Developed through an online exchange with Canadian artist Ken Lulevich, I Shot B..By (1999) originated from Shepley’s exploratory visit to Winnipeg during the 1998 Fringe Festival. Following this, Gallery 1.1.1. invited him to undertake a month-long installation in March 1999.

The project unfolded over three weeks as an evolving installation that blurred boundaries between process and final work. Shepley constructed a life-size, neon-lit, timber-framed structure resembling a collapsing house, incorporating materials such as shed kits, insulation, particleboard, and neon tubing. Miniature dioramas, sketches, and models—initially created in Shepley’s UK studio—served as entry points into the work, which constantly shifted throughout the exhibition.

Alec Shepley is an English artist who, at the time of his Gallery One One One exhibition, was a full-time lecturer in drawing at Edge Hill College in the UK. This interview with Cliff Eyland was conducted on the occasion of Shepley’s March 1999 exhibition at Gallery One One One, University of Manitoba, Winnipeg.

 


Interview with Curator Cliff Eyland and Alec Shepley (March 1999)

CE: "I Shot B..By" is the title of your Gallery One One One show, and an anagram of the word "hobbyist."

AS: I had a conversation with an English professor once who thought that there were about ten or so serious artists in the world and that the rest were just playing at it!

CE: What about your alter ego "Shelley Cape"?
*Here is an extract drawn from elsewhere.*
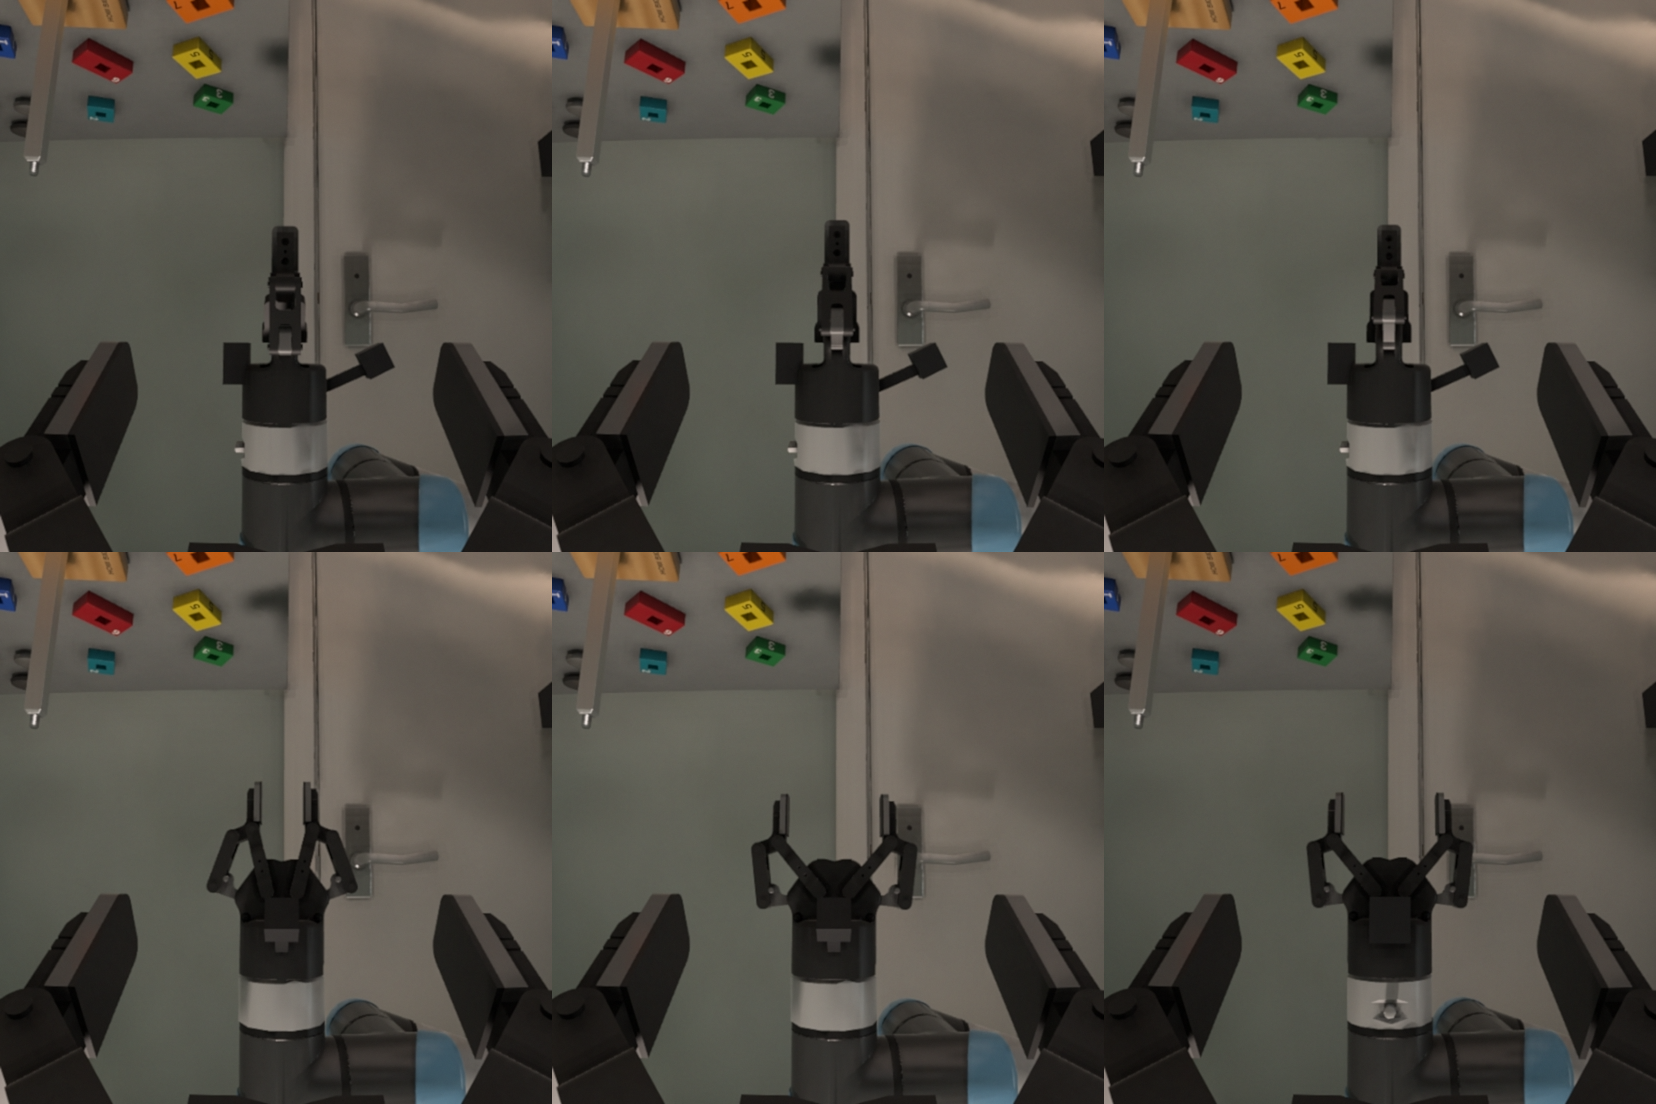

AS: It's just a simple way of having a useful conversation with yourself.

CE: You do not have a studio, but prefer to work as what you call an 'itinerant' artist.Your Gallery One One One installation began when the exhibition opened, and you worked on it until the exhibition was over. Why do you work this way?

AS: I used to be a painter, and I painted myself into a cul-de-sac or a hole and I felt confined. I had what you might call a traditional studio practice in which I would use materials - canvas, linen, oil paint, various oil mediums, etc - very traditional materials. I wanted to master those materials and the traditional craft of painting. But when I was painting I began to feel held in a fixed position, a fixed viewpoint in relation to paintings and sculptural objects. The figure/ground tradition of painting became confining.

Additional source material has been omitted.